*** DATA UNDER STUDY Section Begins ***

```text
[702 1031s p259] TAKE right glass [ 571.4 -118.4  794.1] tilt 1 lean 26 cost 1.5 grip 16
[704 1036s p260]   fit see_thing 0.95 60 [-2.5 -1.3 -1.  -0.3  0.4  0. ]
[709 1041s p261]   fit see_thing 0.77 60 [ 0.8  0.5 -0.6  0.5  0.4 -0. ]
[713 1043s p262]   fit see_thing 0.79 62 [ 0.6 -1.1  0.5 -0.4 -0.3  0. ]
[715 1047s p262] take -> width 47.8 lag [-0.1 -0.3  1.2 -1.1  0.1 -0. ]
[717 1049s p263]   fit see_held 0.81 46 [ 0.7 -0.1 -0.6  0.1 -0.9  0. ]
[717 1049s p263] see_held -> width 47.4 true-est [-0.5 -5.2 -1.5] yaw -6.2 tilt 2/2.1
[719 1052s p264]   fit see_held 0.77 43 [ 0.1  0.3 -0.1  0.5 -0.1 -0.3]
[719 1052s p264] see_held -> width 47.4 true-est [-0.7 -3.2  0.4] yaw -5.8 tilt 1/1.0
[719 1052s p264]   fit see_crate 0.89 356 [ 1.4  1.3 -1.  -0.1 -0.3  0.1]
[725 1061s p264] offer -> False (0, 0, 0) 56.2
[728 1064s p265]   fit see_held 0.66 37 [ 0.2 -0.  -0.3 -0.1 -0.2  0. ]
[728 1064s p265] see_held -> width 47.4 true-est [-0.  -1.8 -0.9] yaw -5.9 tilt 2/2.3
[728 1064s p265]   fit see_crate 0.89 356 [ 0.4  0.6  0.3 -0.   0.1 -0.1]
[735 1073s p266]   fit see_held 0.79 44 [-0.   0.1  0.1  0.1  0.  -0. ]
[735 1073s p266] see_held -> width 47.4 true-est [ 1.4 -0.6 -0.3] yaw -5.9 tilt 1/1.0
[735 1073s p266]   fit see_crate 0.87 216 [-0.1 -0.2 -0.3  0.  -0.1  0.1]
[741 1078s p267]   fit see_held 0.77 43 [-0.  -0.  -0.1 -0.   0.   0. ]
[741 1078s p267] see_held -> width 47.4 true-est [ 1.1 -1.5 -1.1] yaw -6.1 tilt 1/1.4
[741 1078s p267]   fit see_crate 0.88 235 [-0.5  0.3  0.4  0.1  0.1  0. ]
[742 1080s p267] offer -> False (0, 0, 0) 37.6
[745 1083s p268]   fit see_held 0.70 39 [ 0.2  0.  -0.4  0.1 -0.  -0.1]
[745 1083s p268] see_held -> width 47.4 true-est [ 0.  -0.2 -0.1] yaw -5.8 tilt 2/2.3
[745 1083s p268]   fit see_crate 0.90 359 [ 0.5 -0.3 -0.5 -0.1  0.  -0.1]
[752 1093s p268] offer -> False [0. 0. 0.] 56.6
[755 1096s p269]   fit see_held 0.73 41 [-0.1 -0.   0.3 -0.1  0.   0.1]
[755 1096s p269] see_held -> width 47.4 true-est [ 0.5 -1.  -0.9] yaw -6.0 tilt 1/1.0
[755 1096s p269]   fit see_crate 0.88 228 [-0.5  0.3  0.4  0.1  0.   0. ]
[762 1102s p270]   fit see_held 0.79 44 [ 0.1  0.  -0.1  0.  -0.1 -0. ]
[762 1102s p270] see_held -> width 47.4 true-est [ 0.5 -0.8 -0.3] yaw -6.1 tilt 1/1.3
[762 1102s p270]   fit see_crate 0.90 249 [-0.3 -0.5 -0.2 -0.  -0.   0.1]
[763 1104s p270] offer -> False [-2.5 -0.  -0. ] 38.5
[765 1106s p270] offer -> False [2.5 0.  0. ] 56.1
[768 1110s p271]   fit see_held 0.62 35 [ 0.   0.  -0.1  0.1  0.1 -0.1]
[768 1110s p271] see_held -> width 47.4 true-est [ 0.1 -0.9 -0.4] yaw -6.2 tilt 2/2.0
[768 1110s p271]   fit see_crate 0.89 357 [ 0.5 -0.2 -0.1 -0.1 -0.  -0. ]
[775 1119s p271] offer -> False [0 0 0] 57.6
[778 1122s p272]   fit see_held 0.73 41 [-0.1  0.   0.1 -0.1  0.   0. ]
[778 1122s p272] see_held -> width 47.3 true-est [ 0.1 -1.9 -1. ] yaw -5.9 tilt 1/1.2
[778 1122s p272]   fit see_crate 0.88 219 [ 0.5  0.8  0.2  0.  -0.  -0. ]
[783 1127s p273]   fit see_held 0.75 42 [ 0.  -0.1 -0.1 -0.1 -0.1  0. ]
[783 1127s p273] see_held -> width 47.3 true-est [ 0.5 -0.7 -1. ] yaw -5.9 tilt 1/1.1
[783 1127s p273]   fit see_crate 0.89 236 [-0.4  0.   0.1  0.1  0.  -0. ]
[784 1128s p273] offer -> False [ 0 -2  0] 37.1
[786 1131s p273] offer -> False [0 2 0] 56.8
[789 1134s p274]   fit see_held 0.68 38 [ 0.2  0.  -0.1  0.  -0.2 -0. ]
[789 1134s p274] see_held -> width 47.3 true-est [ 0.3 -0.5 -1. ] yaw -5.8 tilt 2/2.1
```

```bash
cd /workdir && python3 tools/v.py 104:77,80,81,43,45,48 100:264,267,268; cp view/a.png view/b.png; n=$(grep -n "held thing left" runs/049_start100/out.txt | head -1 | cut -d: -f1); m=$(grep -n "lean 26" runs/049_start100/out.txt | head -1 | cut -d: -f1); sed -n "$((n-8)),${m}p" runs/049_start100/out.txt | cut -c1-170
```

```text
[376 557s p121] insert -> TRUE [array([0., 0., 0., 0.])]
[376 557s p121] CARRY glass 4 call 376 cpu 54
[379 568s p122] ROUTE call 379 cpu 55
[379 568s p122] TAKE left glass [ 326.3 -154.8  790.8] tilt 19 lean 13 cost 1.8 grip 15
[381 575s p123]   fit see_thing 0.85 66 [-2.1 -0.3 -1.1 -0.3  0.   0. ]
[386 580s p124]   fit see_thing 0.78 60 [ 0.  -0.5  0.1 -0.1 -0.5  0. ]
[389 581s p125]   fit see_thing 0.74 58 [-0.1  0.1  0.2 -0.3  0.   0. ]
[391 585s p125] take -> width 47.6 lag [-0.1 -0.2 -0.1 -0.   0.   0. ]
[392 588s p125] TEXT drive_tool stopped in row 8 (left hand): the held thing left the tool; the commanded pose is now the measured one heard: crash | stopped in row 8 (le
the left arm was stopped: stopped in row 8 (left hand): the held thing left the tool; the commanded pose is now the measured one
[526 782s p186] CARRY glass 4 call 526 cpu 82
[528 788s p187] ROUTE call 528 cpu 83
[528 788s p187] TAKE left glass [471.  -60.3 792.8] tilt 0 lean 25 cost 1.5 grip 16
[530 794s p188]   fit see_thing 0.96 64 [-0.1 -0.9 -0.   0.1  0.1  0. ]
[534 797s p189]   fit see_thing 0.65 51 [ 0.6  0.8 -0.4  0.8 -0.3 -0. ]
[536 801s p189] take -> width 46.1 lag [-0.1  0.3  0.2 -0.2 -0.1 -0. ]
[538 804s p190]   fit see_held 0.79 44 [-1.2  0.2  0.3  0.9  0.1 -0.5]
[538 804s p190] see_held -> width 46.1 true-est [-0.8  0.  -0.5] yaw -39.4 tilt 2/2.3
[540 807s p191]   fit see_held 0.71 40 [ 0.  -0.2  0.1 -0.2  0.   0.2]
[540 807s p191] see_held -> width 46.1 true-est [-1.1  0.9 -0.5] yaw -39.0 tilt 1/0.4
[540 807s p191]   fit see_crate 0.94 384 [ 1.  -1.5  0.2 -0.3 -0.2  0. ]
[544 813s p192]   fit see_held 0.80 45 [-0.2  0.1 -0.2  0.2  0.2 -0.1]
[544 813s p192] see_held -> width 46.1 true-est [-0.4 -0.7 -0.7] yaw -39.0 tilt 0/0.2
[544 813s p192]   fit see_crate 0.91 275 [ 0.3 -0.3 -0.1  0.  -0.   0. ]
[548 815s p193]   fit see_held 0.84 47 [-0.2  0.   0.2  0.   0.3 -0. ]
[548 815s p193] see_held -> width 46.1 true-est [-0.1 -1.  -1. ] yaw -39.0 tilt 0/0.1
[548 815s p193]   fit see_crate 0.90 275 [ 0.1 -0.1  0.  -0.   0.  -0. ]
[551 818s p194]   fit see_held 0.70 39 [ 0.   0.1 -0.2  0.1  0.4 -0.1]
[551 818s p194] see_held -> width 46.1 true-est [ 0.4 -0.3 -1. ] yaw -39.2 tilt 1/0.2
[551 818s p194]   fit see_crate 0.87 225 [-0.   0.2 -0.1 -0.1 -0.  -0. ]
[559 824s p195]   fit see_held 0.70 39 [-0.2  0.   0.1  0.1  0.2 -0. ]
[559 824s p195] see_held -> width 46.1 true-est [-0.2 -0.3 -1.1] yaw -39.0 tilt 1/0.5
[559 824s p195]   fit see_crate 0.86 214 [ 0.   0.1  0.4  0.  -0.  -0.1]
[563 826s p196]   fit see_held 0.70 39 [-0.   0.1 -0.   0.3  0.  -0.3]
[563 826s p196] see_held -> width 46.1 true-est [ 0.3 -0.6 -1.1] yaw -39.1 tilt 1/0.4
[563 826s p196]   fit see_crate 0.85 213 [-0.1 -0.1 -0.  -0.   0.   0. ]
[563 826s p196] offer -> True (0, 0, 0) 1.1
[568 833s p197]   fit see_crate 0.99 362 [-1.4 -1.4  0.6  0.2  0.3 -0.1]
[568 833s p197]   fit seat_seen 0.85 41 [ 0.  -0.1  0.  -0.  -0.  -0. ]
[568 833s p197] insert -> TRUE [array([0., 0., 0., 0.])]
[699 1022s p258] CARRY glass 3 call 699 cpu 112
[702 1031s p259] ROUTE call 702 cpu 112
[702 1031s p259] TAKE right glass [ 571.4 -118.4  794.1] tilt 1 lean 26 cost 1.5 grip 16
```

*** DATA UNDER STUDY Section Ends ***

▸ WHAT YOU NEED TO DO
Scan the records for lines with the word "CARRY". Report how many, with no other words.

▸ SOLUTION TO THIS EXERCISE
3